About 15 protesters sprawled across the steps of Sproul Hall at noon Thursday, making their motionless bodies the centerpiece of a protest against the treatment of animals in UC Berkeley research labs.
The protest, termed a “die-in,” was organized by Direct Action Everywhere, an international group that advocates animal rights, to raise awareness of alleged animal cruelty in UC Berkeley labs. Activists “died” on the steps to address what they called a contradiction between the advancement of the life sciences and the 100,000-plus animal deaths they say occur each year.
But according to Roger Van Andel, director of the Office of Laboratory Animal Care, the campus only houses about 35,000 mice, which make up most of its research animal population.
Activists from the organization recently protested against Chipotle in May and UC Berkeley in February, after the campus was slapped with a fine for a 2011 violation of the Animal Welfare Act. They say all creatures, humans and nonhumans alike, are animals and demand total animal liberation, particularly in the field of medicine.

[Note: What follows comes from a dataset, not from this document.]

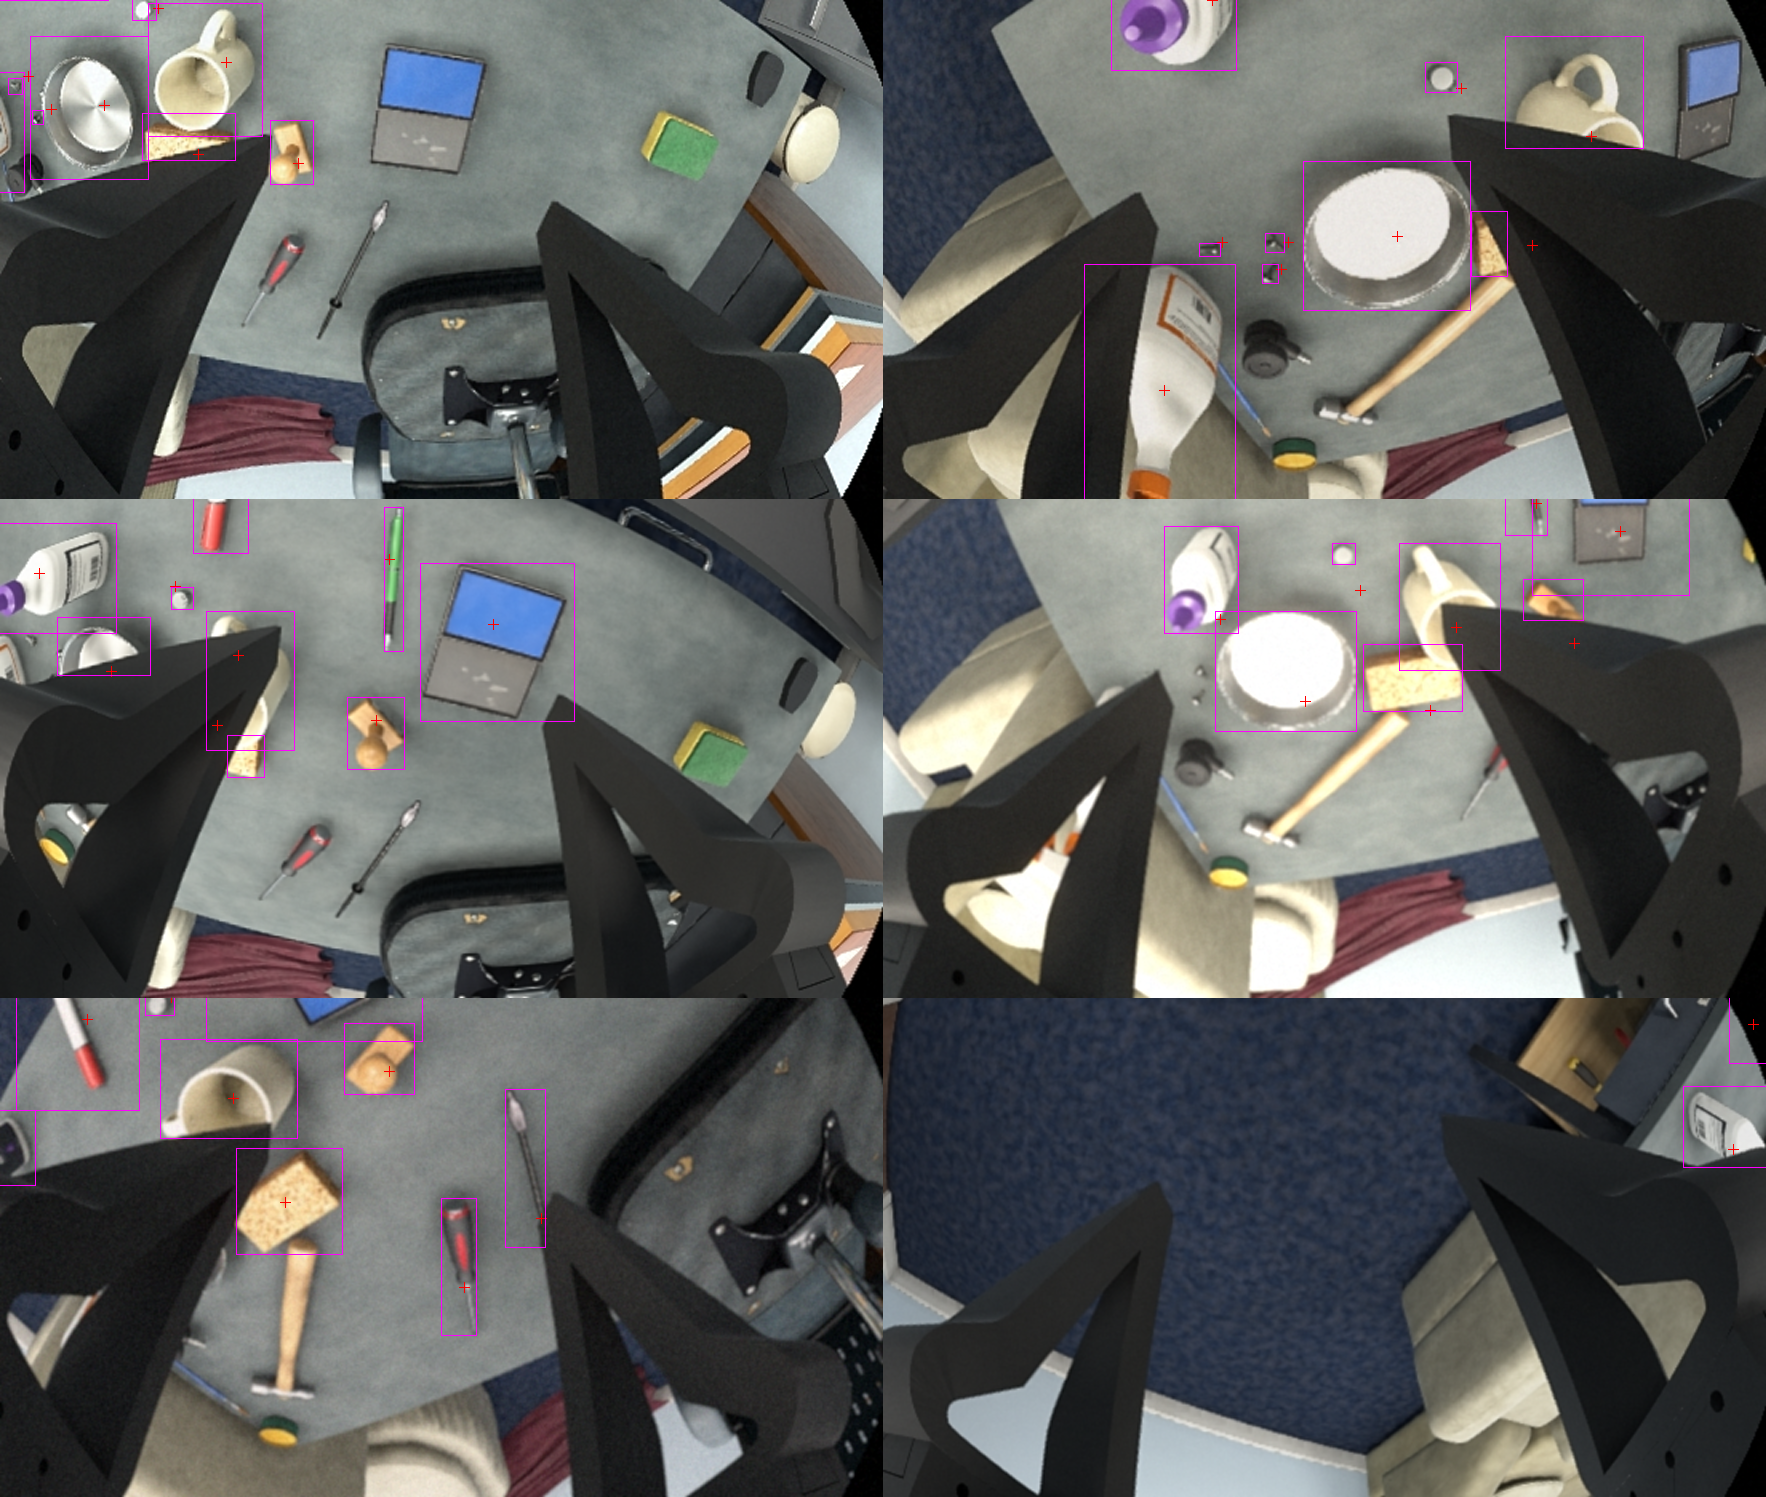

“Even if they aren’t violating the Animal Welfare Act, UC Berkeley is a place of terrible suffering for anyone who isn’t a human,” said Brian Burns, an activist and recent graduate of Head-Royce School in Oakland. “Just because someone is different from you — be it a dog, a cat, a pig or a rat — does not mean they deserve to be hurt or killed.”
UC Berkeley’s animal testing program operates under stringent procedures that require review under the Animal Care and Use Committee, according to Van Andel. He said the 2011 incident, in which five voles — micelike animals — died of dehydration, was an isolated incident and that UC Berkeley has since changed its practices to minimize the chances of a repeated episode.
But the activists argue that animal testing, no matter the circumstances, is a major injustice.
“In the moment, (the benefit) might seem like it’s a fair trade-off,” said activist Felicia Baeza, a part-time student at Evergreen Valley College, about medical testing. “But overall, you’re just keeping the idea alive that certain beings are less than.”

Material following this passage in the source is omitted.